The owner of the website confirmed this in a direct message on Twitter.

"I have a satirical aviation-based website, just for fun," he told AFP Fact-Check, declining to give his name. "And for the aviation community. The goal is not to spread fake news but have some fun and think."
Other sites have missed the satirical nature of the story
The story may have been intended as light-hearted fiction, but other websites have since reproduced it without clarifying that it was made up for fun. The Middle East Monitor and Zambian entertainment site Tumfweko relayed the story, as did India's Times Now before issuing a correction.

On social media, some users doubted whether the story could be true, while others appeared intrigued by the expensive mistake. Many said they wished that their loved ones would make similar gaffes on their birthdays.
It's not that easy to buy an Airbus A350-1000
According to Airbus' guide prices for 2018 - the latest available - one A350-1000 costs a whopping $366.5 million, meaning the Saudi victim of the story would have accidentally paid around $733 million for the two planes, despite thinking that what he was getting were model aircrafts.

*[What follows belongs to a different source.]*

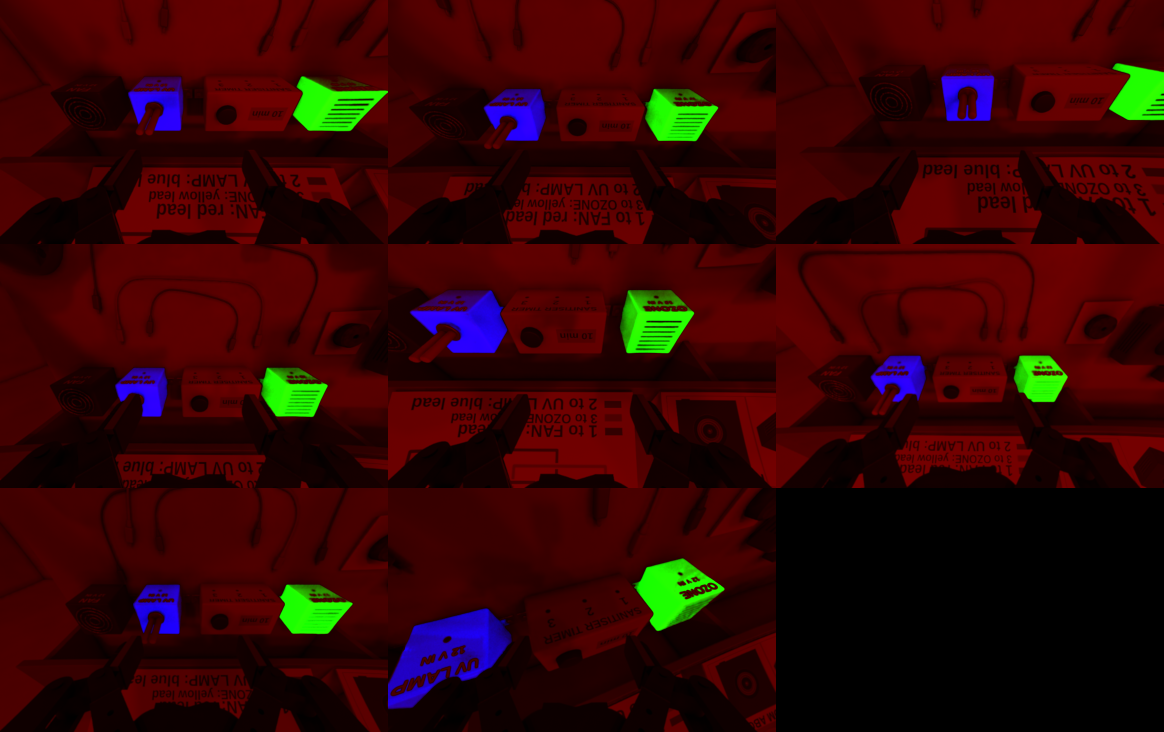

"I got lost in currency conversions, I thought it was a bit expensive but still reasonable," he is quoted as saying in the Thin Air Today post, which says he paid with American Express following a confusing conversation with Airbus staff due to his lack of English.
In fact, buying a passenger jet from Airbus is not nearly as easy as the story might suggest.
AFP contacted Airbus media relations manager Matthieu Duvelleroy, who explained that purchasing an A350-1000 is a long process with various different stages.
"First, there needs to be an interest by an airline or a government upon which discussions on the needs will take place. After this, a call for tender will be made followed by price negotiations which could involve the board," Duvelleroy told us by email.
"Once the pricing has been agreed on, contracts will be drafted and signed then the first payment and validation of the scheduled of payment made. The parties will agree on the date of delivery in terms of the actual production plan," said Duvelleroy, adding that there were "many other processes" along the way.
It is not, contrary to the story, possible to buy an Airbus jet using a personal credit card.
"You can't really buy A350 with your personal credit card," Duvelleroy said. "This seems to be fake news."